Download or read book The Port Chicago 50 written by Steve Sheinkin and published by . This book was released on 2014 with total page 200 pages. Available in PDF, EPUB and Kindle. Book excerpt: Presents an account of the 1944 civil rights protest involving hundreds of African-American Navy servicemen who were unjustly charged with mutiny for refusing to work in unsafe conditions after the deadly Port Chicago explosion.
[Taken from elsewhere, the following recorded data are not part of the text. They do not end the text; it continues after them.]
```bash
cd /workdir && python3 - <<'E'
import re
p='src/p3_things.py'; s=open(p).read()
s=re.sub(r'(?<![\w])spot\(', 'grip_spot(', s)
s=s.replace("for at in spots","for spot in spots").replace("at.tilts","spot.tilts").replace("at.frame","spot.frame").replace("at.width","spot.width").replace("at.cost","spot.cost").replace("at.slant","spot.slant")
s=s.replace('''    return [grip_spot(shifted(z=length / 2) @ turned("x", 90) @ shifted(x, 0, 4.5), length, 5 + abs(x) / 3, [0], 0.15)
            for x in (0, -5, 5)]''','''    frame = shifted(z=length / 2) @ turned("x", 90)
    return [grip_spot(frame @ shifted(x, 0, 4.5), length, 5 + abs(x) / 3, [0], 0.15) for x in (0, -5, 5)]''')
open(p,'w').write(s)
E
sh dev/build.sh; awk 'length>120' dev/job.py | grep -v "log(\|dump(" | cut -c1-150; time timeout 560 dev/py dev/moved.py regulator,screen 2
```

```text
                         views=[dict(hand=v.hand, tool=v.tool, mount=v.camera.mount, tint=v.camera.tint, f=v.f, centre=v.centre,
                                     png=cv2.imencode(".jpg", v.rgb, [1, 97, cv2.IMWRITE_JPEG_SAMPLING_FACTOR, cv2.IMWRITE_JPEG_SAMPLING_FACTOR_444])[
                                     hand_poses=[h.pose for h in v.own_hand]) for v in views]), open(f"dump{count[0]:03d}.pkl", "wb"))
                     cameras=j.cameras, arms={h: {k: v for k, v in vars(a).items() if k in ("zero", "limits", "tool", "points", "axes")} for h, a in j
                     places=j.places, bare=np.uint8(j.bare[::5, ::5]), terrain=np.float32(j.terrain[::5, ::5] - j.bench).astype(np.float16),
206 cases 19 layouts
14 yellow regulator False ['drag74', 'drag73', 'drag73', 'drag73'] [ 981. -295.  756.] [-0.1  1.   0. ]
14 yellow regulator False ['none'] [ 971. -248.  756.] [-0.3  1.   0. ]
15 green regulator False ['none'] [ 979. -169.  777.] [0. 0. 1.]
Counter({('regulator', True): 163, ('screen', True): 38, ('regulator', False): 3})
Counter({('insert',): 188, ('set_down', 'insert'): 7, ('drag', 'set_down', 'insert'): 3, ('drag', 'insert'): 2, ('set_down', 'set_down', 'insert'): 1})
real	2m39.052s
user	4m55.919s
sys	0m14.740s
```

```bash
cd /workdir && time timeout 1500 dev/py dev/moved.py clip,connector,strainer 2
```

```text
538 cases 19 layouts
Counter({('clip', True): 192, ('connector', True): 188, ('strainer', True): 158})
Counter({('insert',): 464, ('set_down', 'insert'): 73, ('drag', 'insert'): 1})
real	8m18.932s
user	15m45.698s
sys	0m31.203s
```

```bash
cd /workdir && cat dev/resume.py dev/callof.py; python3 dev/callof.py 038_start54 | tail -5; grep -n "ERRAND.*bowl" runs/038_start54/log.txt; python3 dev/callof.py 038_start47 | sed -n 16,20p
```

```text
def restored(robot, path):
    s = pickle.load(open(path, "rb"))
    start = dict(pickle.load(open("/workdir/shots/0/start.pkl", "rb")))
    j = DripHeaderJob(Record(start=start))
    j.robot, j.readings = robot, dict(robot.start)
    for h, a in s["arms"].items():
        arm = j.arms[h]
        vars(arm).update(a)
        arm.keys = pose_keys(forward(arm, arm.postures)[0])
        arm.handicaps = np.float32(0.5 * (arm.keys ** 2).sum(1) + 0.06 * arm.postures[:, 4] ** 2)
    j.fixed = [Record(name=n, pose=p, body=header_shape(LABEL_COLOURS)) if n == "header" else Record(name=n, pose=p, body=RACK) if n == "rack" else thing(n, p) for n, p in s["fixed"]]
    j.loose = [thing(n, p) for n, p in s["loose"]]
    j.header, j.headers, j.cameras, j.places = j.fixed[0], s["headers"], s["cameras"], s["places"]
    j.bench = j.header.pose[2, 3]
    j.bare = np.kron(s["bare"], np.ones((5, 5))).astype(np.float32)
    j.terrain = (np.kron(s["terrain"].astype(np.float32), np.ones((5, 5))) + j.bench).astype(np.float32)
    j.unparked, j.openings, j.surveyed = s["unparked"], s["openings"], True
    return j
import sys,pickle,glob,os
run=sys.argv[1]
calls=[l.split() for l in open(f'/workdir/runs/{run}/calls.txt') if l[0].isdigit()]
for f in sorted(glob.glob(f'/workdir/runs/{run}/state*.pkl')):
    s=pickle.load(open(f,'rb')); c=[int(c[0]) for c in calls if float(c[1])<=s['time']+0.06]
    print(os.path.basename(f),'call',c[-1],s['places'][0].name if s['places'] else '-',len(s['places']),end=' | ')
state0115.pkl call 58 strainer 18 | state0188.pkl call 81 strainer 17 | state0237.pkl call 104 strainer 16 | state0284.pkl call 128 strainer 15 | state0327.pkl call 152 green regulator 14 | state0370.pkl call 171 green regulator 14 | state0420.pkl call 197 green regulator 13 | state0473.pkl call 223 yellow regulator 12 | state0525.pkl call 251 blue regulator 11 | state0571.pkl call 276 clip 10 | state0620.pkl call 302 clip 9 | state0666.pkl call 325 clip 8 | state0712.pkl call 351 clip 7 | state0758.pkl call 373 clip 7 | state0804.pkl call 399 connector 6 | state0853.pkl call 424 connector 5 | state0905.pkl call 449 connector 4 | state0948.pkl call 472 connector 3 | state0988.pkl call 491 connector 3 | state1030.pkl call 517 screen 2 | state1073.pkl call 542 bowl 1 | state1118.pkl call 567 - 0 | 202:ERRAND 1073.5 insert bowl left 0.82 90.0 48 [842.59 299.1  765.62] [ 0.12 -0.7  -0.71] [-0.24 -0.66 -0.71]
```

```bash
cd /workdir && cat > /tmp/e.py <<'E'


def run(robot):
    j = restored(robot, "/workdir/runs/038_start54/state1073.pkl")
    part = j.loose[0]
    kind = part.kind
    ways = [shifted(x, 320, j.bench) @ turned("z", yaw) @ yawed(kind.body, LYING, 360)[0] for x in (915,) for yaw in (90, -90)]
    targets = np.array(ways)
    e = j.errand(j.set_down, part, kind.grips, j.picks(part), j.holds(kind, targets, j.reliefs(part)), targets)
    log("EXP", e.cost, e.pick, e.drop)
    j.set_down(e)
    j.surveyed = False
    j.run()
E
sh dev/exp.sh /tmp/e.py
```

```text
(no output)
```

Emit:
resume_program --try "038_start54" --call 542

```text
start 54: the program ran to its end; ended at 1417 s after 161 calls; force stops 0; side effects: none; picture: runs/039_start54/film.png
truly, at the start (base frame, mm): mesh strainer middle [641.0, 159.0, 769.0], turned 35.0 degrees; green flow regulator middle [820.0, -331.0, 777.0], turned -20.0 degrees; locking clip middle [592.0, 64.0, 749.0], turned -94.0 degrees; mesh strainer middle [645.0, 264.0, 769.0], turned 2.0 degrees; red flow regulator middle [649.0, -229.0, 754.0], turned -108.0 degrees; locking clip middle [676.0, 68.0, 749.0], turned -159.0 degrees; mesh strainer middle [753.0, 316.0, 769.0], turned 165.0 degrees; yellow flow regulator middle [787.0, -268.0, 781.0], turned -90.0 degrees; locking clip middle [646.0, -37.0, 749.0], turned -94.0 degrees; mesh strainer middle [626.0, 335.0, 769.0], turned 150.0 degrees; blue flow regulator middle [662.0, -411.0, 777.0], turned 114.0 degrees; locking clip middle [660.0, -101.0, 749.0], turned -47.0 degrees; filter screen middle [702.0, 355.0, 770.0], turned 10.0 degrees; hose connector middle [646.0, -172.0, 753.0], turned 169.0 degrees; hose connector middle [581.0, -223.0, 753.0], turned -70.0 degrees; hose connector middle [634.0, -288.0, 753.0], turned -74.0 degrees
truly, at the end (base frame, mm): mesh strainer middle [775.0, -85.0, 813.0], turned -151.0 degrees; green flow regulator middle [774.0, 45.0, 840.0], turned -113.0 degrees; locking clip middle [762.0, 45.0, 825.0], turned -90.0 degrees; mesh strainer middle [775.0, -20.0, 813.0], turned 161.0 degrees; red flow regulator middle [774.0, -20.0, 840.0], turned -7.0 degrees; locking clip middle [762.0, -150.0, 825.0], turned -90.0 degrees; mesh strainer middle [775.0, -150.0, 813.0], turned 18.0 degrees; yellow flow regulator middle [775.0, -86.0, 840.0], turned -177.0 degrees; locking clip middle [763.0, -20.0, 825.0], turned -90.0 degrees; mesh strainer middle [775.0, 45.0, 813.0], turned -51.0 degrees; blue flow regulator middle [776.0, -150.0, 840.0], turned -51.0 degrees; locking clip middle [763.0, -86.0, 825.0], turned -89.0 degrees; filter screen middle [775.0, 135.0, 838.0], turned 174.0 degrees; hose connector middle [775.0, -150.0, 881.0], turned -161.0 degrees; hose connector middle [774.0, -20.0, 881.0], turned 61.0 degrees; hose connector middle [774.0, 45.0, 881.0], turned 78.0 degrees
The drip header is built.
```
Book How I Discovered Poetry

Download or read book How I Discovered Poetry written by Marilyn Nelson and published by Penguin. This book was released on 2014-01-14 with total page 114 pages. Available in PDF, EPUB and Kindle. Book excerpt: A powerful and thought-provoking Civil Rights era memoir from one of America’s most celebrated poets. Looking back on her childhood in the 1950s, Newbery Honor winner and National Book Award finalist Marilyn Nelson tells the story of her development as an artist and young woman through fifty eye-opening poems. Readers are given an intimate portrait of her growing self-awareness and artistic inspiration along with a larger view of the world around her: racial tensions, the Cold War era, and the first stirrings of the feminist movement. A first-person account of African-American history, this is a book to study, discuss, and treasure.